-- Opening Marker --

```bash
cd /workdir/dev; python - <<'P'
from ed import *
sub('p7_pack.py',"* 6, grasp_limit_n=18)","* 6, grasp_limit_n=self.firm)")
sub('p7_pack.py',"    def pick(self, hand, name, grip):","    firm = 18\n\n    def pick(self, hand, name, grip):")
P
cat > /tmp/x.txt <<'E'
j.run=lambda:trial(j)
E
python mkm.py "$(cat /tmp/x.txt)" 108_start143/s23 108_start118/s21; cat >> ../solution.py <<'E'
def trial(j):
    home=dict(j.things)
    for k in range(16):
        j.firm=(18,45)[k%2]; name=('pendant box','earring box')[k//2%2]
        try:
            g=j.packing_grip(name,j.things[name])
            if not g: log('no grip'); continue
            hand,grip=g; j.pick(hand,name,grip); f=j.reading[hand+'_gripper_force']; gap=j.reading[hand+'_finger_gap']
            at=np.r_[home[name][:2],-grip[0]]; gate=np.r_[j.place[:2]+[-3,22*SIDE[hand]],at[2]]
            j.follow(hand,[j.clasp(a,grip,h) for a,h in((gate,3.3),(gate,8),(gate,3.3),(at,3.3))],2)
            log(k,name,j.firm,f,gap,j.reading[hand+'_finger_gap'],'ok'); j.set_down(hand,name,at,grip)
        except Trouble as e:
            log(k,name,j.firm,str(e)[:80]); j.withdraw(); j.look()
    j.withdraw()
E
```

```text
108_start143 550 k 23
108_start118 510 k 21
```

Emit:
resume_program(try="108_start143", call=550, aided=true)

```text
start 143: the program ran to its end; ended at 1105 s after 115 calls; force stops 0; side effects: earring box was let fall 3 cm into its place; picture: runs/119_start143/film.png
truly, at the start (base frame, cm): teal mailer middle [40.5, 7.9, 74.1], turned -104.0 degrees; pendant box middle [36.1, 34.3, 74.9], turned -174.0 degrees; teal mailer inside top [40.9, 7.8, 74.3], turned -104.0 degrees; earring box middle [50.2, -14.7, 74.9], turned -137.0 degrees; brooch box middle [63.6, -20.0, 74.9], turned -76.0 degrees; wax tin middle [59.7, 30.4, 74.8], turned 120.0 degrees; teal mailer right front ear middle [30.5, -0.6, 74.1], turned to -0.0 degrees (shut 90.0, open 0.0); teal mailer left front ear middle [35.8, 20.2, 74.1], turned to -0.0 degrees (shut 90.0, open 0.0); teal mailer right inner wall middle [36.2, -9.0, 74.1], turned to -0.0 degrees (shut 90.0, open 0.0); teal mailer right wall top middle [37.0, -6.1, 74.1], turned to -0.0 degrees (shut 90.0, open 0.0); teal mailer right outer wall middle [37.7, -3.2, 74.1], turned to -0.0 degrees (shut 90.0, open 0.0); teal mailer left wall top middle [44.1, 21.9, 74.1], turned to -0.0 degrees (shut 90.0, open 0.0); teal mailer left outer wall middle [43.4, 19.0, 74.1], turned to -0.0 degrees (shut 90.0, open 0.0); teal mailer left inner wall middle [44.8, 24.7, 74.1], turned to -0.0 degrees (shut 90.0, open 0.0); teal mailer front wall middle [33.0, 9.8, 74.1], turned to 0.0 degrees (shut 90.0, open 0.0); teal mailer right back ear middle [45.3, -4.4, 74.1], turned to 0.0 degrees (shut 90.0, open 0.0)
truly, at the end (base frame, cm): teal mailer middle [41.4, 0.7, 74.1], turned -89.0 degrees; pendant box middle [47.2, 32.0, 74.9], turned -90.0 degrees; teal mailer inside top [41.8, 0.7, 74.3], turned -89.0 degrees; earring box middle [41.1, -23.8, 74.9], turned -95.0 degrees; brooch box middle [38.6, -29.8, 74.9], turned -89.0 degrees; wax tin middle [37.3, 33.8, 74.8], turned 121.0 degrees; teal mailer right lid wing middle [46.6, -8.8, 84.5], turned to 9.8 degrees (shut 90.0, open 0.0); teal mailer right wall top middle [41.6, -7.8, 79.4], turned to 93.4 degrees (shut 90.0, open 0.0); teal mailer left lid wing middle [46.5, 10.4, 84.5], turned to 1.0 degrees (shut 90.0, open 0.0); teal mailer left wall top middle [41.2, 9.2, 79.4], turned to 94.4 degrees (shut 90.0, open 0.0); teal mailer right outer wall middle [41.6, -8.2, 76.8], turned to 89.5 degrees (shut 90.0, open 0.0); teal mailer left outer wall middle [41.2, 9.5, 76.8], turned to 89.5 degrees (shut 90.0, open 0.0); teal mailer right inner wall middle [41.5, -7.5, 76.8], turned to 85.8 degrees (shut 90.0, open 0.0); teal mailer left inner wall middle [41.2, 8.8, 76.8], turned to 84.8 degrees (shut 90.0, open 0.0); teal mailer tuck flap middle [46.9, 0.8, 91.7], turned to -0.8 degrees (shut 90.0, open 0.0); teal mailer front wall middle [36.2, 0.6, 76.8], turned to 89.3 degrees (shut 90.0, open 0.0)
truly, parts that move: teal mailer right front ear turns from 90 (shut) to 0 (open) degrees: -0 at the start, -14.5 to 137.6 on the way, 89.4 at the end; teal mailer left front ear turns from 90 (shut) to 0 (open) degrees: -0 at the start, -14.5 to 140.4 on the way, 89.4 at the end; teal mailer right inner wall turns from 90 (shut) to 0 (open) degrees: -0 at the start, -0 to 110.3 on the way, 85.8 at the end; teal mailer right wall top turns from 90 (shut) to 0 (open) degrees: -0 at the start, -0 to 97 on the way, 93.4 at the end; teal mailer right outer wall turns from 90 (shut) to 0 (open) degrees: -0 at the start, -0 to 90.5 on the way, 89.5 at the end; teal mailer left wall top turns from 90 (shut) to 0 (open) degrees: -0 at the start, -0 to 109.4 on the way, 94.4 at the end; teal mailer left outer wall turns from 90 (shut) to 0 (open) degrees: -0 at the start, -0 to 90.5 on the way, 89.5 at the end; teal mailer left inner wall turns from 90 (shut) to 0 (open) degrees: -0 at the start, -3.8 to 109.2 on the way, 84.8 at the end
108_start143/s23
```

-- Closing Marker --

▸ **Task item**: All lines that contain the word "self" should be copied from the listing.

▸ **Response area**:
sub('p7_pack.py',"* 6, grasp_limit_n=18)","* 6, grasp_limit_n=self.firm)")
sub('p7_pack.py',"    def pick(self, hand, name, grip):","    firm = 18\n\n    def pick(self, hand, name, grip):")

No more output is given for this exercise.